Jameela Jamil Just Posted A Photo Of Her Boob Stretch Marks

  • The Good Place actress Jameela Jamil posted an Instagram photo on Monday showing off her “boob stretch marks.”
  • The 33-year-old wrote that they are a “a normal, beautiful thing.”
  • She went on to say that she’s rechristened them “Babe Marks.”

Jameela Jamil’s own personal good place? Let’s call it Body Positivity Land. The 33-year-old actress has created a brand around her distaste for trendy weight-loss shakes (sorry, Kardashians) and her love for bodies of all shapes and sizes. She even recently launched a new Instagram TV show, I Weigh Interviews, inspired by her I Weigh movement on social media. Now Jameela is working to normalize a totally natural phenomenon many women have been made to feel bad about: stretch marks.

In an Instagram posted on Monday, Jameela flaunts her own stretch marks on her breasts and writes about how they are a “normal, beautiful thing.”

Boob stretch marks are a normal, beautiful thing. I have stretch marks all over my body and I hereby rename them all Babe Marks. They are a sign my body dared to take up extra space in a society that demands our eternal thinness. They are my badge of honour for resisting society’s weaponizing of the female form. ❤️ ps. My face is white because I wear spf 100 sunscreen like a boss. 🤓 PS. LOVE YOUR BROWN SKIN. I tan responsibly but I love to tan! I love to embrace and celebrate my heritage. This skin bleaching and whitening should be banned. It’s inherently racist, classist and emotionally very damaging. #brownandproud

A post shared by Jameela Jamil (@jameelajamilofficial) on

“I have stretch marks all over my body and I hereby rename them all Babe Marks,” she wrote. “They are a sign my body dared to take up extra space in a society that demands our eternal thinness. They are my badge of honour for resisting society’s weaponizing of the female form. ❤️”

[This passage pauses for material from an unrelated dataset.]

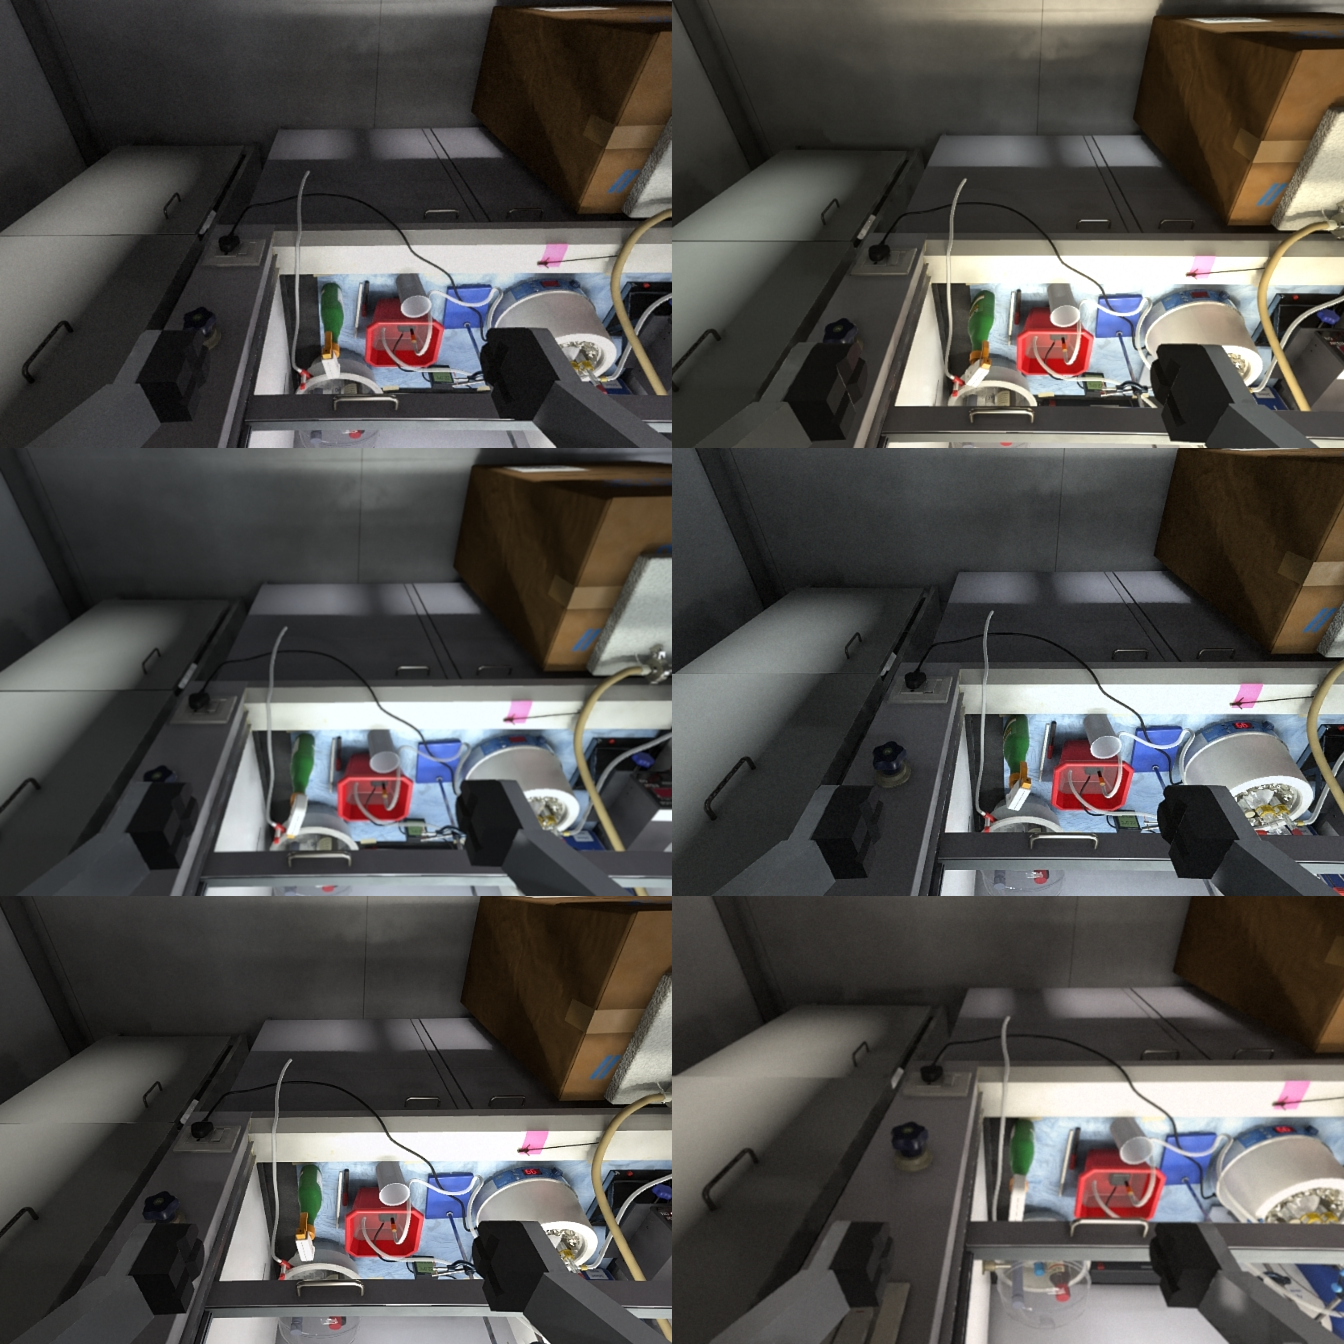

And Jameela certainly isn’t wrong about stretch marks being a totally normal (and prevalent) thing: According to research published in the British Journal of Dermatology, around 75 to 90 percent of pregnant women will develop stretch marks. And, of course, many of us are genetically predisposed to the tiny lines—which form when the middle layer of skin is rapidly stretched, causing microscopic bleeding and tissue inflammation—pregnancy or not.

So let’s all take a page from Jameela’s book and embrace the “imperfections” that make us who we are. Babe Marks, indeed!